Pick a mid-size firm when your matter has multiple moving parts, or when you need a steady team with a bench behind it. Mid-size firms in Baltimore typically charge $375-$650 per hour and are the natural fit for most sexual harassment cases.
Pick a large firm when the matter is genuinely large in dollars at stake, complex in legal issues, multi-jurisdictional, or institutionally sensitive. Large firms charge $450-$850 per hour but bring depth across practice areas. The risk: junior attorneys do most of the day-to-day work unless you push for senior involvement.
What is specific about sexual harassment cases in Baltimore
Baltimore is its own market. The procedure, the courts, and the strategy are city- and state-specific in ways that matter to your outcome.
The local courthouse matters. Baltimore City Circuit Court is the venue for most sexual harassment matters originating in Baltimore. The judges have published procedures, scheduling preferences, and trial calendars that an experienced local lawyer knows by heart. A firm that has never appeared in front of your judge is starting from scratch on the procedural side, and that costs you time and money.
Filing deadlines are strict. Statutes of limitations, notice requirements, pre-suit certifications, and Maryland procedural rules are unforgiving. A missed deadline often means a lost case — full stop. Your first conversation with a lawyer should include a written confirmation of the controlling deadlines.
Maryland law has specific quirks. Maryland statutes governing this practice area shape strategy, leverage, damages, and settlement value. A firm that primarily practices in another state is starting at a disadvantage even when admitted in Maryland.
Local juries and judges have patterns. Verdict patterns, judicial temperament, and settlement norms in Baltimore City Circuit Court are local knowledge. A trial-capable firm uses venue, judge assignment, and jury demographics strategically.

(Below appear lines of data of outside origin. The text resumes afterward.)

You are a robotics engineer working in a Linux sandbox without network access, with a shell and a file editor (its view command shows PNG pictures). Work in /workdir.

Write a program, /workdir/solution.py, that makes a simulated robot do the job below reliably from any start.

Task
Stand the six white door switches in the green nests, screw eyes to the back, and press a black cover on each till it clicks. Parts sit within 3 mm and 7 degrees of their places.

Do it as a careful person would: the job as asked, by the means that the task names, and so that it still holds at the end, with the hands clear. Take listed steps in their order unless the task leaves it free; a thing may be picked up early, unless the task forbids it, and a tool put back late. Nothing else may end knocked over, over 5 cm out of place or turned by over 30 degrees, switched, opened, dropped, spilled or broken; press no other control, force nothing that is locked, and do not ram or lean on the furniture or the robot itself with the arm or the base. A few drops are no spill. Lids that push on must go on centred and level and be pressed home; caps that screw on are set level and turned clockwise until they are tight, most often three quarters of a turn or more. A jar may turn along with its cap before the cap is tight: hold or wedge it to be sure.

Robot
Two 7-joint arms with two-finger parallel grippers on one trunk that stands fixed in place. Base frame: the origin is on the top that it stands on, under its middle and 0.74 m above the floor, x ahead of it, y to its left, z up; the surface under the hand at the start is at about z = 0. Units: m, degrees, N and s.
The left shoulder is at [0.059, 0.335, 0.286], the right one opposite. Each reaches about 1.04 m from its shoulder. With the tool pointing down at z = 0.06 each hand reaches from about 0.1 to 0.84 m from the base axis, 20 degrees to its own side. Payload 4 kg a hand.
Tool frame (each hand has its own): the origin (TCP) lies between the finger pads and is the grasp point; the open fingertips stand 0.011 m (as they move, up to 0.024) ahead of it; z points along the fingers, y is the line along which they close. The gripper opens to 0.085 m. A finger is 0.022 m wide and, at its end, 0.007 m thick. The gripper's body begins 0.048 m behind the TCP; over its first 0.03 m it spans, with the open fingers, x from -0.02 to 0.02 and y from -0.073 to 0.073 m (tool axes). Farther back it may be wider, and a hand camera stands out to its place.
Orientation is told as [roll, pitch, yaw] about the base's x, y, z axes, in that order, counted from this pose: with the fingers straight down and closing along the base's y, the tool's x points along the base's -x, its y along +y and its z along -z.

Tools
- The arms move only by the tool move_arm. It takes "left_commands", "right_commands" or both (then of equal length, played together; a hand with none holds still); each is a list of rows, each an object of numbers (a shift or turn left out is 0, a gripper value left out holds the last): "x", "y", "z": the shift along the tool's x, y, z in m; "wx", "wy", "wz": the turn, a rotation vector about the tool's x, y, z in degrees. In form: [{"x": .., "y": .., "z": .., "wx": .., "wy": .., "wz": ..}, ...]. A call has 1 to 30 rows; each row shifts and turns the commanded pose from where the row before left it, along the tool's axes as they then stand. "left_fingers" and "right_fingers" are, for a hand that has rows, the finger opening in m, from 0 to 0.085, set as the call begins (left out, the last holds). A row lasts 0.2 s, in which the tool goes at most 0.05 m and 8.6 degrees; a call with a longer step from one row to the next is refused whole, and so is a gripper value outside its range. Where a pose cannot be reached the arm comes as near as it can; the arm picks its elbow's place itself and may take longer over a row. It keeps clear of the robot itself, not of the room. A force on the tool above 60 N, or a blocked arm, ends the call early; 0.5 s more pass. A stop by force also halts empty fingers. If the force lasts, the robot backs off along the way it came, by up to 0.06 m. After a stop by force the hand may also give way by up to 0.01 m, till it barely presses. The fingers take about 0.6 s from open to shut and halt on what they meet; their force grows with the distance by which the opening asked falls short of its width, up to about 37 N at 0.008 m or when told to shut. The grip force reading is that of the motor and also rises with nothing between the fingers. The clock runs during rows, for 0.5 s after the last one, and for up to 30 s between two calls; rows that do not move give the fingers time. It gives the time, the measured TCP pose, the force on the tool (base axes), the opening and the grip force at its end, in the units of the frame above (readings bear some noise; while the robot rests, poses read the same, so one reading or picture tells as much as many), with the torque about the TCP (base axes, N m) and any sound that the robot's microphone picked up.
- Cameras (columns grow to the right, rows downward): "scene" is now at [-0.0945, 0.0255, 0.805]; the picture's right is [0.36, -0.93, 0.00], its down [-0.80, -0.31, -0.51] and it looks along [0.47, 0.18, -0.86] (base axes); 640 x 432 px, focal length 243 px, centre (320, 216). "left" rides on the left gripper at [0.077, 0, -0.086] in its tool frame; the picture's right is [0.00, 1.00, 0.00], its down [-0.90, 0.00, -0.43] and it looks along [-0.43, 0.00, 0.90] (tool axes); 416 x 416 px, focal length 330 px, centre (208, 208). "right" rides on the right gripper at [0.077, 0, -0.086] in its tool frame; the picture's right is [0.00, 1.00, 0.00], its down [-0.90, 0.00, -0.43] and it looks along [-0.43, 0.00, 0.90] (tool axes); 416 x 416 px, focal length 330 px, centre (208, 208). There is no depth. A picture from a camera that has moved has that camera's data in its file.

Red flags to watch for when picking a sexual harassment lawyer in Baltimore
Most firms in Baltimore are competent. A few are problematic. The patterns to avoid:
Guaranteed outcomes. No ethical attorney can guarantee a result. If a firm promises a specific recovery, dismissal, custody outcome, or settlement number, walk away. Ethics rules in every U.S. state prohibit guarantees, and any lawyer making them is either uninformed or willing to lie to get your business.
The disappearing partner. You meet a senior partner at intake, then never speak to them again. The case is handled by an unsupervised junior or a paralegal. Ask in writing who will be your day-to-day attorney, how often you will hear from them, and what happens when they are unavailable.
Pressure to sign immediately. Reputable firms give you the retainer in writing, time to read it, and the option to take it home. High-pressure intake is almost always a sign of a volume mill rather than a craftsperson's practice.
No verifiable track record. The firm should be able to point to verdicts, settlements, peer rankings, or bar association recognition. "We have helped thousands of clients" is marketing copy. Specific numbers, named cases, and third-party rankings are evidence.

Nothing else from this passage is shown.